Gallbladder carriage generates genetic variation and genome degradation in Salmonella Typhi

Abstract

Despite recent advances in typhoid fever control, asymptomatic carriage of Salmonella Typhi in the gallbladder remains poorly understood. Aiming to understand if S. Typhi becomes genetically adapted for long-term colonisation in the gallbladder, we performed whole genome sequencing on a collection of S. Typhi isolated from the gallbladders of typhoid carriers.
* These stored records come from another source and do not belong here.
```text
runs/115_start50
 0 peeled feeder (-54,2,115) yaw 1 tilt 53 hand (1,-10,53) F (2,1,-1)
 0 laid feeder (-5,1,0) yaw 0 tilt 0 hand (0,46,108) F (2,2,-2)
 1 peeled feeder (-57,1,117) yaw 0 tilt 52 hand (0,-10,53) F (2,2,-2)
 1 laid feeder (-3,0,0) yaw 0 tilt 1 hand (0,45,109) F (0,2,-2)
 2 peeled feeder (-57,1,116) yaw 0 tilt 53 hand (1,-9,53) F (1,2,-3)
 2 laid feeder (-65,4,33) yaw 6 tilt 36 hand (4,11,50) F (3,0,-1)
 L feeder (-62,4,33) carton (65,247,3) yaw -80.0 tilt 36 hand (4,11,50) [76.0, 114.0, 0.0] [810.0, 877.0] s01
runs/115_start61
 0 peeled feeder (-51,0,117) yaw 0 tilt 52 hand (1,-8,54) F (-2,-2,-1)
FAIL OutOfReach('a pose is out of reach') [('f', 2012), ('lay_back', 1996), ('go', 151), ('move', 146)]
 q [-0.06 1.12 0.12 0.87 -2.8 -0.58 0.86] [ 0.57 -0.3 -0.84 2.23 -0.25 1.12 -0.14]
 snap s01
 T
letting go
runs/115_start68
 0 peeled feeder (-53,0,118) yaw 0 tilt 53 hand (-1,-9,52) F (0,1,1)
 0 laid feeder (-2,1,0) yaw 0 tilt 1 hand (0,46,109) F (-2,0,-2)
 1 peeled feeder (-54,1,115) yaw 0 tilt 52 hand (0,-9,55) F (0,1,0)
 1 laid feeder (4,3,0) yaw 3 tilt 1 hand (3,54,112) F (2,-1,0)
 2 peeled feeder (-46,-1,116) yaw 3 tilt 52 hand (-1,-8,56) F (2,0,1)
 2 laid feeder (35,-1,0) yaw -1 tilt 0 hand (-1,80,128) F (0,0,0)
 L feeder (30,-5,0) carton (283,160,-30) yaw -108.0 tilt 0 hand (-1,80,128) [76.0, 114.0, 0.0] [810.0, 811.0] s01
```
These sequences were compared to contemporaneously sampled sequences from organisms isolated from the blood of acute patients within the same population. We found that S. Typhi carriage was not restricted to any particular genotype or conformation of antimicrobial resistance genes, but was largely reflective of S. Typhi circulating in the general population. However, gallbladder isolates showed a higher genetic variability than acute isolates, with median pairwise SNP distances of 21 and 13 SNPs (p = 2.8x10-9), respectively. Within gallbladder isolates of the predominant H58 genotype, variation was associated with a higher prevalence of nonsense mutations. Notably, gallbladder isolates displayed a higher frequency of non-synonymous mutations in genes encoding hypothetical proteins, membrane lipoproteins, transport/binding proteins, surface antigens, and carbohydrate degradation. Specifically, we identified several gallbladder-specific non-synonymous mutations involved in LPS synthesis and modification, with some isolates lacking the Vi capsular polysaccharide vaccine target due to the 134Kb deletion of SPI-7. S. Typhi is under strong selective pressure in the human gallbladder, which may be reflected phylogenetically by long terminal branches that may distinguish organisms from chronic and acute infections. Our work shows that selective pressures asserted by the hostile environment of the human gallbladder generate new antigenic variants and raises questions regarding the role of carriage in the epidemiology of typhoid fever.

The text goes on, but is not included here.